I disagree. You know these Hondas better than _anybody_ Tegger. That's why I'm here asking advice. :-)

I suspect that somewhere the break is due to something _I_ did. These things don't just happen, at least rarely in my experience. Usually it's something I screwed up (no auto tech to blame here, all the work has been done on this car by me for 19 years). Occasionally I find a defect... I'll post what I find, if I find it.

Thanks for the time you and others have taken to help me with this issue. Unfortunately it's not the only one I have with these old cars. I'll be asking some more questions in the future.

I'm such a cheapskate, I grimace at the idea of spending $10 for 3 days. Otoh, I don't mind spending extra for genuine Honda, because I feel Honda is a better value. Just something I have to get used to.

-RC

Reply to
RC

I got back under the hood today and figured out the problem-

*#%$&? Squirrels!

I didn't think the issue was due to Honda quality.
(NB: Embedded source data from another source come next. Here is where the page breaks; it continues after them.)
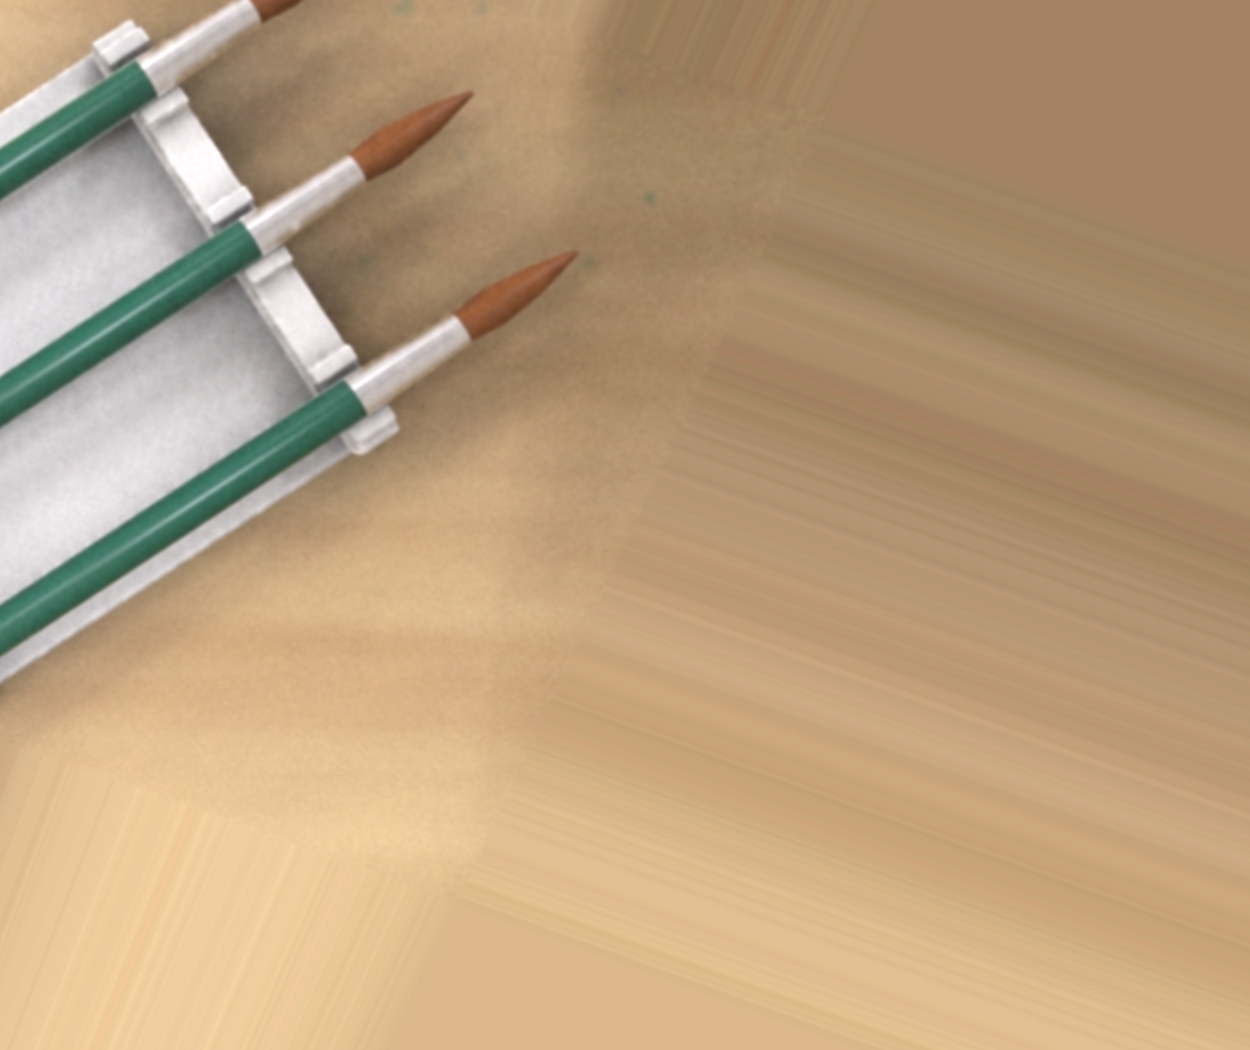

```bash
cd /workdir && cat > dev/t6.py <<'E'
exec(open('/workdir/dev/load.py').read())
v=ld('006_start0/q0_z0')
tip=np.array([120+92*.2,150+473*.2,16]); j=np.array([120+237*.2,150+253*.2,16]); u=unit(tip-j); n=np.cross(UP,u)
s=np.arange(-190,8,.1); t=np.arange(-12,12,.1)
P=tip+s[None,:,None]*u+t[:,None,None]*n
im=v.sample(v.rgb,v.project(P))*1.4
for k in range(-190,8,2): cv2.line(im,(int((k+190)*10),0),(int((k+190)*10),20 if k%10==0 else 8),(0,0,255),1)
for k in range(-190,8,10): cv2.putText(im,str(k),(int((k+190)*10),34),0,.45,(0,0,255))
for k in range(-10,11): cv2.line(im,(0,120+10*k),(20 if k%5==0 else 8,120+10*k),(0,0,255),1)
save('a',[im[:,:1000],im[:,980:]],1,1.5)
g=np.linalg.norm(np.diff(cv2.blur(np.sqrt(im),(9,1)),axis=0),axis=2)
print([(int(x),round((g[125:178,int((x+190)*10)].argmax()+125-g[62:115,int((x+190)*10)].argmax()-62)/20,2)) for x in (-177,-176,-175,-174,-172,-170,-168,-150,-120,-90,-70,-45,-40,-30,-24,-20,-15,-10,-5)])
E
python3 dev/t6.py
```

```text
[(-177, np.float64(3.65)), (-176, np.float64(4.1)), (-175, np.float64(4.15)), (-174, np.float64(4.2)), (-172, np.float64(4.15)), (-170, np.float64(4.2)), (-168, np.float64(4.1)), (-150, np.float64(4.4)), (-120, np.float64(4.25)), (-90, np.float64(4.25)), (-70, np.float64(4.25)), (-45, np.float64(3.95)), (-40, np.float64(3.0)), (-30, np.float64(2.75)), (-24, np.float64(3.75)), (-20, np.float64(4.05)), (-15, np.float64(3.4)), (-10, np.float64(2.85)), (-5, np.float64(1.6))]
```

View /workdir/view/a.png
Ends up it wasn't any of my work either. I had replaced the radiator recenty so I checked that area carefully, suspecting collateral damage. That's when I noticed the tree rat damage.

They severed the wire inside the harness close to the low pressure switch. The varmint had not done any chewing, just a single bite or two that left the black plastic harness cover mostly intact.

We have neigbors that feed these nuisance animals, and any vehicle that sits for too long gets chewed on. This probably happened when the car sat for a week or so while the family was on vacation. One of my neighbors had his backhoe wiring completely torn up a few years ago. Time to once again practice rodent relocation.

I was able to solder splices into the blue/red wire with relative ease, considering the tight quarters. The A/C is works now.